Sunspot slump won’t halt warming trend – Met Office

A return to a ‘grand solar minimum’ not seen for centuries may cause some cooling but won’t outweigh greenhouse effect

Telescopic image shows solar magnetic field rising vertically from a sunspot into the atmosphere (Hinode JAXA/NASA)

Telescopic image shows solar magnetic field rising vertically from a sunspot into the atmosphere (Hinode JAXA/NASA)

By Alex Pashley

Lower solar output could make cold winters in Europe and eastern parts of the United States more likely, but won’t cancel out global warming, new research reveals.

Physicists believe solar activity ebbs and flows over a timescale of 100-200 years.

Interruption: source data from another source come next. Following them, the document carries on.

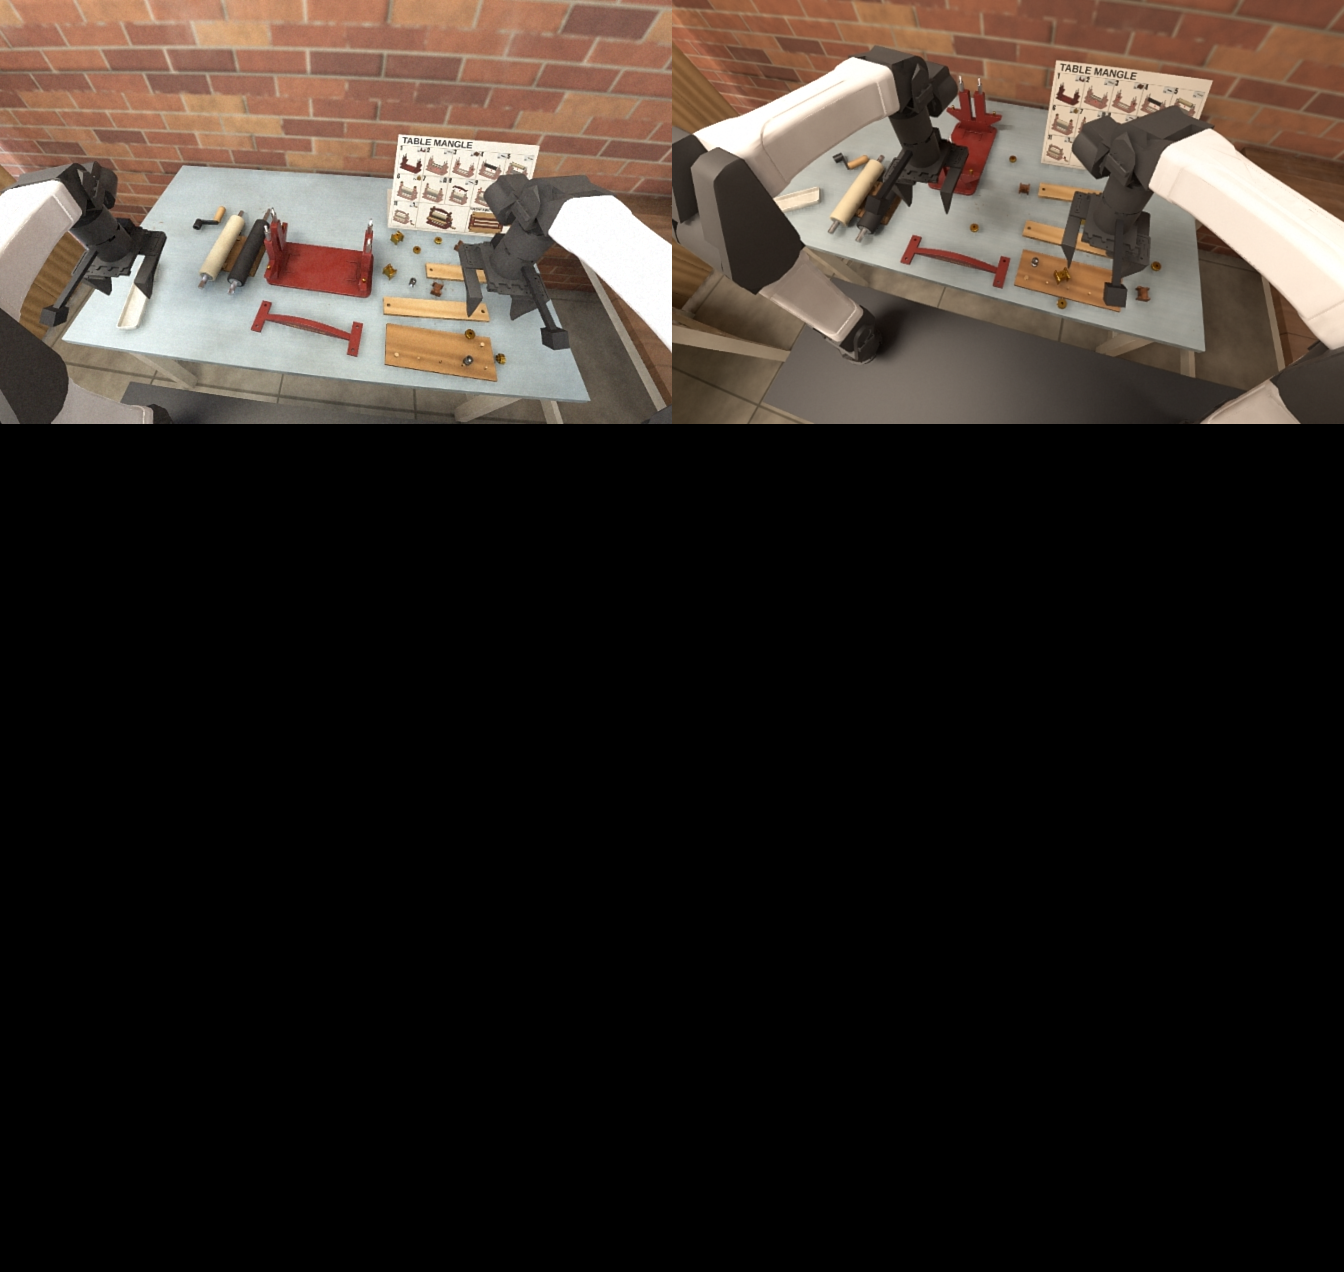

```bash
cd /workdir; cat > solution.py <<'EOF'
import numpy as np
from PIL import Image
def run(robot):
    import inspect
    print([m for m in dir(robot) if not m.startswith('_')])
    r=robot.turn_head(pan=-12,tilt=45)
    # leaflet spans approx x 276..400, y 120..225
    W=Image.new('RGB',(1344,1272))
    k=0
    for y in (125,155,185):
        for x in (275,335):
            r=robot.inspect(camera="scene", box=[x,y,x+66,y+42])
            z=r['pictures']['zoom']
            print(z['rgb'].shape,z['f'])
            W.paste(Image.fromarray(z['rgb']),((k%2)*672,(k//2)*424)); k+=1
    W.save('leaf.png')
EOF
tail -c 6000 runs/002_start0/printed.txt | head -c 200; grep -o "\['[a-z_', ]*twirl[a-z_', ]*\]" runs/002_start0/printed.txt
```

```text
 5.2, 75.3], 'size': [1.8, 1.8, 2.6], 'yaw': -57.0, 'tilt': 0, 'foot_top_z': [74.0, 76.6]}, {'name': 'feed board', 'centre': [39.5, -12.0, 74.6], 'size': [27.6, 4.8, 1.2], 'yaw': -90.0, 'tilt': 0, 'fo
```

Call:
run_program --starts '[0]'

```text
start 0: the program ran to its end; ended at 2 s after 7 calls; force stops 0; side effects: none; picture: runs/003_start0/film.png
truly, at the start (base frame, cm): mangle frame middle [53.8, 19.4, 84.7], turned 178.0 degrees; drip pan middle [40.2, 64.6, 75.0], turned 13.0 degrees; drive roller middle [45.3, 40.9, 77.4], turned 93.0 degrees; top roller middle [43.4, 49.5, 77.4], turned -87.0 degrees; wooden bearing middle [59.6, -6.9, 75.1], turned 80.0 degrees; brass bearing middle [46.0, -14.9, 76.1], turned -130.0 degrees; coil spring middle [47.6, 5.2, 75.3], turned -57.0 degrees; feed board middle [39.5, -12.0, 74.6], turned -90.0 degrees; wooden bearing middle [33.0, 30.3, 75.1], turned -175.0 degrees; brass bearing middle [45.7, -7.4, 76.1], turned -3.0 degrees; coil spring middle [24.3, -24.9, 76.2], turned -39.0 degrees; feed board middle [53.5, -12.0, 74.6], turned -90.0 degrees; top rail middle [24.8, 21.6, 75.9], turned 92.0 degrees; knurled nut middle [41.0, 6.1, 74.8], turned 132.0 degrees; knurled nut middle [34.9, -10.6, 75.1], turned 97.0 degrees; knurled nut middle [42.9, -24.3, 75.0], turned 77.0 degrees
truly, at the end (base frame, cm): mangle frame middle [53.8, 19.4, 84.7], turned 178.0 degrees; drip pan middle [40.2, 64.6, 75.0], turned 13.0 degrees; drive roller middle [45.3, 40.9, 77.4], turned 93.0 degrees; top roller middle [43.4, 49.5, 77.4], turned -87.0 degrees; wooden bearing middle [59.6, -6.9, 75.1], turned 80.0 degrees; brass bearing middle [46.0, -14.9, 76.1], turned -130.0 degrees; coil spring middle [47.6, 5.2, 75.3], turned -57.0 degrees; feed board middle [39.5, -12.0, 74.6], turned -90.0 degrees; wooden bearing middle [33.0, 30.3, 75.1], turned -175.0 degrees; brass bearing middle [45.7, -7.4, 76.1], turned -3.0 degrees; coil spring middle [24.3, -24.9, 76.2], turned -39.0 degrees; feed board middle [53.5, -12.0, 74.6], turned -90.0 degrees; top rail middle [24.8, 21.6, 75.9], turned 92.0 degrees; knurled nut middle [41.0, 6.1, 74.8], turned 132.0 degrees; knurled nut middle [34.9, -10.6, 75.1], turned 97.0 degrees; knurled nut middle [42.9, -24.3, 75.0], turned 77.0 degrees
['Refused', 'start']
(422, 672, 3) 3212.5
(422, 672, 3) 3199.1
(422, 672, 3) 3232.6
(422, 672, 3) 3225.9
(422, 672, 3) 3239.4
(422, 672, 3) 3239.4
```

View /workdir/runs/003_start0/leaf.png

And we might be headed towards the lower end of the cycle, according to research by the UK’s Met Office published in Nature Communications on Tuesday.

That was last seen during the ‘Maunder Minimum’ from about 1645 to 1715, when sunspots – storms on the star’s surface that lead to solar flares and belch out gases – were few.

The findings dent claims by some climate change sceptics that it is solar activity – not greenhouse gas emissions – responsible for rising temperatures in recent decades.


‘Sports on a Frozen River’ by Aert van der Neer, C1660 (Metropolitan Museum of Art, New York). Northern Europe experienced freezing winters during the Maunder Minimum

According to models which simulate conditions from 2050 to 2099, a possible “grand solar minimum” would cool the planet by just 0.1C. Parts of northern Europe would feel a larger cooling effect of between -0.4 and -0.8C.

The planet could overheat by as much as 5C on pre-industrial levels in the same period, if greenhouse gas emissions follow current trends.

“The research shows that the regional impacts of a grand solar minimum are likely to be larger than the global effect, but it’s still nowhere near big enough to override the expected global warming trend due to man-man change,” said Sarah Ineson, a scientist at Britain’s Met Office and lead author in a statement.

“This means that even if we were to see a return to levels of solar activity not seen since the Maunder Minimum, our winters would likely still be getting milder overall.”


Incidence of sunspots fell dramatically in the 17th and 18th centuries (Photo: NASA)

Another finding was a drop in ultraviolet rays could leading to a “sizeable fraction” of cooling at lower atmospheric concentrations of emissions.

Amanda Maycock, a scientist at the University of Cambridge and National Centre for Atmospheric Science, said: “Given the outlook for solar activity from some experts, it’s important that we consider the potential impact of changes in UV output when looking at future climate.”